Microsoft CTO Kevin Scott took the stand Wednesday and, for the first time, publicly addressed the internal email that Elon Musk’s lawyers have cited to support allegations that Microsoft knew OpenAI was abandoning its nonprofit mission before investing billions in the company.

That email, sent by Scott on March 7, 2018, read in part, “I wonder if the big OpenAI donors are aware of these plans? Ideologically, I can’t imagine that they funded an open effort to concentrate ML [machine learning] talent so that they could then go build a closed, for-profit thing on its back.”

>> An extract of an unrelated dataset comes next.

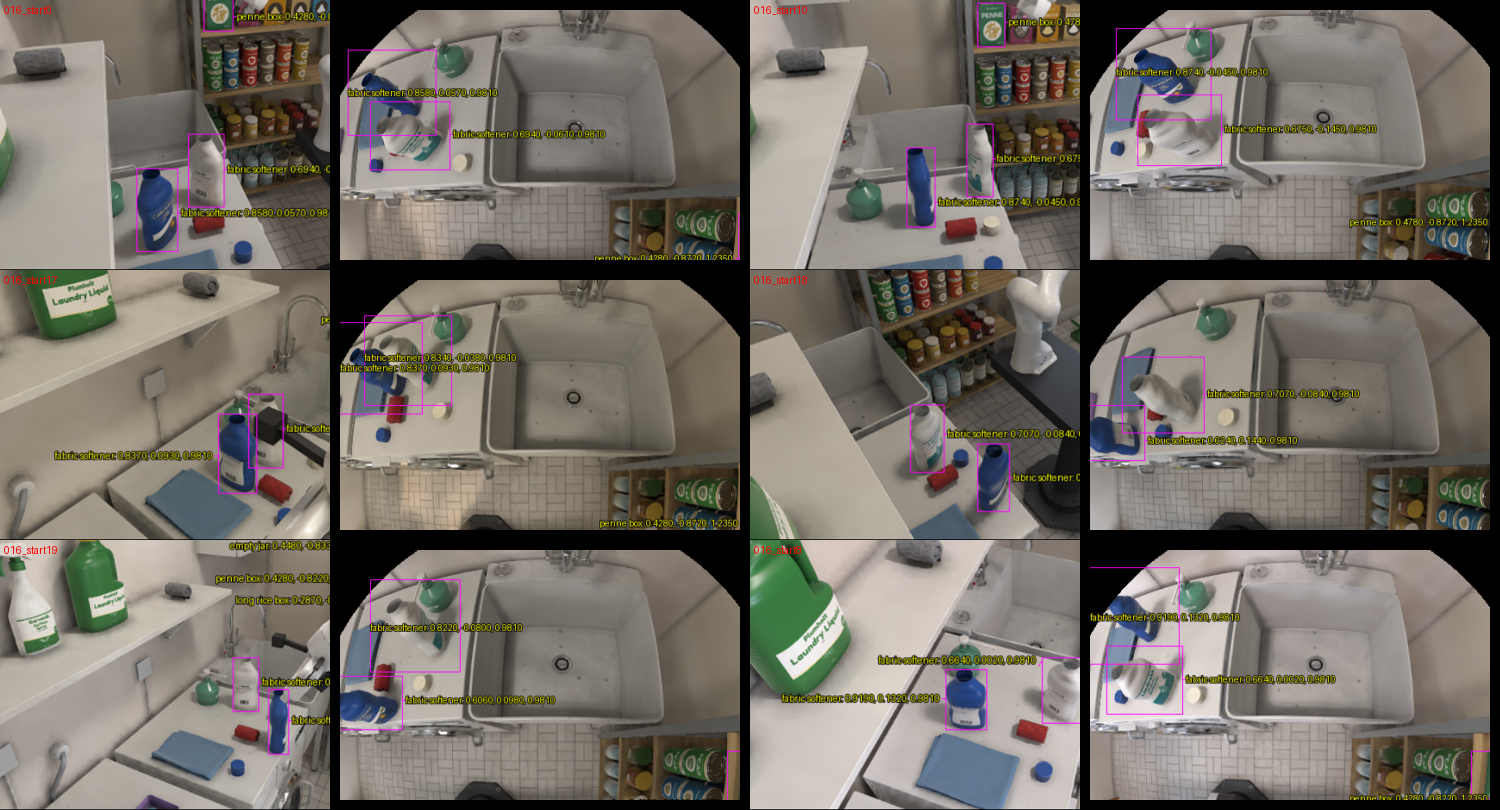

Musk alleges in the suit that Sam Altman and OpenAI secured his donations to found a nonprofit AI lab and then, with Microsoft’s help, converted it into a for-profit venture that enriched its leaders.

On the stand Wednesday, Scott said he was asking whether OpenAI even had standing to pursue the commercial plans it was pitching to Microsoft, not raising bigger questions about its mission. He explained that both companies were behind Google in AI, that OpenAI had recently left Azure for Google, and that he was worried the conversations would be “a big distraction.” 

Scott said the OpenAI donor he had in mind was not Musk but rather his friend Reid Hoffman, the LinkedIn co-founder, who sits on the Microsoft board.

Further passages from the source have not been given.